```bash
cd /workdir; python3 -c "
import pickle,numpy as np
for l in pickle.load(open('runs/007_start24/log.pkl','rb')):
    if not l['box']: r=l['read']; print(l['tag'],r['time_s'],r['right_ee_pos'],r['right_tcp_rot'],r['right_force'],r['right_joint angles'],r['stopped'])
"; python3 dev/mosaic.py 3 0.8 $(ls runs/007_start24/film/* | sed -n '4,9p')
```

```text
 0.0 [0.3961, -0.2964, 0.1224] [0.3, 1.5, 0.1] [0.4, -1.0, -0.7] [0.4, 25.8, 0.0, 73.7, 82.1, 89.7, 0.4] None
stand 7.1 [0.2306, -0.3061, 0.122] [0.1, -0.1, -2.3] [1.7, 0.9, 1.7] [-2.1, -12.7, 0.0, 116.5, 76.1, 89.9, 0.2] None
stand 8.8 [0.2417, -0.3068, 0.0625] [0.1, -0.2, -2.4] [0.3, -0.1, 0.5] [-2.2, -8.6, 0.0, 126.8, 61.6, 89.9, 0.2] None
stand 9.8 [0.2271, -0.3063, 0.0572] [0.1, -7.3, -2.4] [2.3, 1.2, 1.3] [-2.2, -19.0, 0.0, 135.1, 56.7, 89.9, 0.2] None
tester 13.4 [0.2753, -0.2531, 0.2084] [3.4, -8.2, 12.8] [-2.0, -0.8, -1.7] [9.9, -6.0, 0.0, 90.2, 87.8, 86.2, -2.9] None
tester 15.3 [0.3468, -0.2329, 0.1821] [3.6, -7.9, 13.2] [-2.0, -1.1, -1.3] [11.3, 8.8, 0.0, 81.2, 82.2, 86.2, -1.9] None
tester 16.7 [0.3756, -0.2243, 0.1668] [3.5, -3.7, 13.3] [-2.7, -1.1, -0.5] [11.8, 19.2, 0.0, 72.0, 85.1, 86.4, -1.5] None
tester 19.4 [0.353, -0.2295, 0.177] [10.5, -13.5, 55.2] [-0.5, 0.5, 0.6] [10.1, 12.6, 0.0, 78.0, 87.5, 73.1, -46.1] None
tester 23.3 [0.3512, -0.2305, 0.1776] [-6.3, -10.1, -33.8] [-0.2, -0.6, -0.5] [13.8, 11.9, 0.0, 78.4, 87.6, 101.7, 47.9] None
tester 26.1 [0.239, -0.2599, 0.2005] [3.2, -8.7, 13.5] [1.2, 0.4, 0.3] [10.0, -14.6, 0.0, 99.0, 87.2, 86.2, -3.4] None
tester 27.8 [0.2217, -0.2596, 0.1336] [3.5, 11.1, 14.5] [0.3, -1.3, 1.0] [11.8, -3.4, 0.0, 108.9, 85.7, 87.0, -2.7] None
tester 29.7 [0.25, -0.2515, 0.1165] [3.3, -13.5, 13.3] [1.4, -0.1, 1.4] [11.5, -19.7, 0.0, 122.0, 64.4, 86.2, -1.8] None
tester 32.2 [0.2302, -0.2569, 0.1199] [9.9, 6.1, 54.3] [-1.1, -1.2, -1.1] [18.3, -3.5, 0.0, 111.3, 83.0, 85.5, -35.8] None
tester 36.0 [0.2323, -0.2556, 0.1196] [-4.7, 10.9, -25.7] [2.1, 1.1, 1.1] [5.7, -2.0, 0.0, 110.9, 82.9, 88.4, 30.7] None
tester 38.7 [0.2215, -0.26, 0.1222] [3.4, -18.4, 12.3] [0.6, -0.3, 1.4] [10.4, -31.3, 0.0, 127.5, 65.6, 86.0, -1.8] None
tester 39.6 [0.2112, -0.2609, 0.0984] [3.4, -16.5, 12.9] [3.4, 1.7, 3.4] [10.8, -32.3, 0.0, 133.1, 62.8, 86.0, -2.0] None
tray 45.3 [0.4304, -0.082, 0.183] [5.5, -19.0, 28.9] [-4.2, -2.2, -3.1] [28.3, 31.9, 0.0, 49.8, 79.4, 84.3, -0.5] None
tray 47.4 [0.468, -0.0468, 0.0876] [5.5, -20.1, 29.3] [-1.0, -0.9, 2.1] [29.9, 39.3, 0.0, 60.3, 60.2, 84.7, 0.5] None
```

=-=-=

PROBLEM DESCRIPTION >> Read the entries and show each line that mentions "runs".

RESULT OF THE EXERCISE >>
for l in pickle.load(open('runs/007_start24/log.pkl','rb')):
"; python3 dev/mosaic.py 3 0.8 $(ls runs/007_start24/film/* | sed -n '4,9p')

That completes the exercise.